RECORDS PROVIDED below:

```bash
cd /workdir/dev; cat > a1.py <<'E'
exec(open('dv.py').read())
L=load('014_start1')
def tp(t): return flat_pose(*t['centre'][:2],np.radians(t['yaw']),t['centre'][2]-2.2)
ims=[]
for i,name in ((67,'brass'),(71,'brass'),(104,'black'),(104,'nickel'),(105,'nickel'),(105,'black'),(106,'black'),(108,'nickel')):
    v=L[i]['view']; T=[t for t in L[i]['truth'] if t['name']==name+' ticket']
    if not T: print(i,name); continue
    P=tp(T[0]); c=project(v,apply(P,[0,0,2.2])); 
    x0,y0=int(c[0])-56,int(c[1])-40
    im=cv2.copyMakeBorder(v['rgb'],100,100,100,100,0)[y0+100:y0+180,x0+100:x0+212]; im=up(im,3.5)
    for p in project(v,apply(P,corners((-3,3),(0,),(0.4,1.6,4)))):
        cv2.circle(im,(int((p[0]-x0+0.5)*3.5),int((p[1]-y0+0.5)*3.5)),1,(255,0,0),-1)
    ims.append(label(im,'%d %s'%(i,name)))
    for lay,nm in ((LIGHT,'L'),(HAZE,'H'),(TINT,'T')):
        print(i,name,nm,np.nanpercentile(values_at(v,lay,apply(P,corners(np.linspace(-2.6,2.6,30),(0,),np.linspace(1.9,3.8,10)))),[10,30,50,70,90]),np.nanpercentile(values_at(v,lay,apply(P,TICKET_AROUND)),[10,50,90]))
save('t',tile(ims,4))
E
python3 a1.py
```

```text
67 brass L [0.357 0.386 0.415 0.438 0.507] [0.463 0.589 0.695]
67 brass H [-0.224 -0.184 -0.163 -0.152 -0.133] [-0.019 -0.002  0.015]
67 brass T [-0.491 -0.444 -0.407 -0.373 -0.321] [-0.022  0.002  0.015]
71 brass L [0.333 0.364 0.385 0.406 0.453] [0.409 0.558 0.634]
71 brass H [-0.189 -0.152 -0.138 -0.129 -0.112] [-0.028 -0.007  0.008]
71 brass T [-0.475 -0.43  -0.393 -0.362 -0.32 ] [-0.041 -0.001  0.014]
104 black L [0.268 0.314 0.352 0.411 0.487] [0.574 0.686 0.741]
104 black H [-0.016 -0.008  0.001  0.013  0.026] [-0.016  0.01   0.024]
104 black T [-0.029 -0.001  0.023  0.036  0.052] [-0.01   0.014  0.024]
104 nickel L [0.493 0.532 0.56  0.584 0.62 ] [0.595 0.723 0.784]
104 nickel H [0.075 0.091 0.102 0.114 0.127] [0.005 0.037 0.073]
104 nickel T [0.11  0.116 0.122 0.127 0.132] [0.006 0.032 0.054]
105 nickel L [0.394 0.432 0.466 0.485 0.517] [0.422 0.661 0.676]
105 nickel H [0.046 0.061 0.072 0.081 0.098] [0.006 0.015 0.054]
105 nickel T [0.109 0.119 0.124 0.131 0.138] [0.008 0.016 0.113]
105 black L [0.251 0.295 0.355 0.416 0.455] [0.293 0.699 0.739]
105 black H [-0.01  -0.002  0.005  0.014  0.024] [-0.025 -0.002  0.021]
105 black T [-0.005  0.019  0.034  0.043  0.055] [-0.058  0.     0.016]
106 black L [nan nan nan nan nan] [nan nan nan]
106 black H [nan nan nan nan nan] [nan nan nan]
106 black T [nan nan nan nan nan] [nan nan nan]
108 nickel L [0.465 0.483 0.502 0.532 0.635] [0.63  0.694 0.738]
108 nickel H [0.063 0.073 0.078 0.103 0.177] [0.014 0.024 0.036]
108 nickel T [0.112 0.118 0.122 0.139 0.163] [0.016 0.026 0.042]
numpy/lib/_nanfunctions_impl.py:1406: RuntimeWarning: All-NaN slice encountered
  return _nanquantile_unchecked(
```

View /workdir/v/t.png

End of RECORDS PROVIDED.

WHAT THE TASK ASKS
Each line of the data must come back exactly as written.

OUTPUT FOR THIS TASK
```bash
cd /workdir/dev; cat > a1.py <<'E'
exec(open('dv.py').read())
L=load('014_start1')
def tp(t): return flat_pose(*t['centre'][:2],np.radians(t['yaw']),t['centre'][2]-2.2)
ims=[]
for i,name in ((67,'brass'),(71,'brass'),(104,'black'),(104,'nickel'),(105,'nickel'),(105,'black'),(106,'black'),(108,'nickel')):
    v=L[i]['view']; T=[t for t in L[i]['truth'] if t['name']==name+' ticket']
    if not T: print(i,name); continue
    P=tp(T[0]); c=project(v,apply(P,[0,0,2.2])); 
    x0,y0=int(c[0])-56,int(c[1])-40
    im=cv2.copyMakeBorder(v['rgb'],100,100,100,100,0)[y0+100:y0+180,x0+100:x0+212]; im=up(im,3.5)
    for p in project(v,apply(P,corners((-3,3),(0,),(0.4,1.6,4)))):
        cv2.circle(im,(int((p[0]-x0+0.5)*3.5),int((p[1]-y0+0.5)*3.5)),1,(255,0,0),-1)
    ims.append(label(im,'%d %s'%(i,name)))
    for lay,nm in ((LIGHT,'L'),(HAZE,'H'),(TINT,'T')):
        print(i,name,nm,np.nanpercentile(values_at(v,lay,apply(P,corners(np.linspace(-2.6,2.6,30),(0,),np.linspace(1.9,3.8,10)))),[10,30,50,70,90]),np.nanpercentile(values_at(v,lay,apply(P,TICKET_AROUND)),[10,50,90]))
save('t',tile(ims,4))
E
python3 a1.py
```

```text
67 brass L [0.357 0.386 0.415 0.438 0.507] [0.463 0.589 0.695]
67 brass H [-0.224 -0.184 -0.163 -0.152 -0.133] [-0.019 -0.002  0.015]
67 brass T [-0.491 -0.444 -0.407 -0.373 -0.321] [-0.022  0.002  0.015]
71 brass L [0.333 0.364 0.385 0.406 0.453] [0.409 0.558 0.634]
71 brass H [-0.189 -0.152 -0.138 -0.129 -0.112] [-0.028 -0.007  0.008]
71 brass T [-0.475 -0.43  -0.393 -0.362 -0.32 ] [-0.041 -0.001  0.014]
104 black L [0.268 0.314 0.352 0.411 0.487] [0.574 0.686 0.741]
104 black H [-0.016 -0.008  0.001  0.013  0.026] [-0.016  0.01   0.024]
104 black T [-0.029 -0.001  0.023  0.036  0.052] [-0.01   0.014  0.024]
104 nickel L [0.493 0.532 0.56  0.584 0.62 ] [0.595 0.723 0.784]
104 nickel H [0.075 0.091 0.102 0.114 0.127] [0.005 0.037 0.073]
104 nickel T [0.11  0.116 0.122 0.127 0.132] [0.006 0.032 0.054]
105 nickel L [0.394 0.432 0.466 0.485 0.517] [0.422 0.661 0.676]
105 nickel H [0.046 0.061 0.072 0.081 0.098] [0.006 0.015 0.054]
105 nickel T [0.109 0.119 0.124 0.131 0.138] [0.008 0.016 0.113]
105 black L [0.251 0.295 0.355 0.416 0.455] [0.293 0.699 0.739]
105 black H [-0.01  -0.002  0.005  0.014  0.024] [-0.025 -0.002  0.021]
105 black T [-0.005  0.019  0.034  0.043  0.055] [-0.058  0.     0.016]
106 black L [nan nan nan nan nan] [nan nan nan]
106 black H [nan nan nan nan nan] [nan nan nan]
106 black T [nan nan nan nan nan] [nan nan nan]
108 nickel L [0.465 0.483 0.502 0.532 0.635] [0.63  0.694 0.738]
108 nickel H [0.063 0.073 0.078 0.103 0.177] [0.014 0.024 0.036]
108 nickel T [0.112 0.118 0.122 0.139 0.163] [0.016 0.026 0.042]
numpy/lib/_nanfunctions_impl.py:1406: RuntimeWarning: All-NaN slice encountered
  return _nanquantile_unchecked(
```

View /workdir/v/t.png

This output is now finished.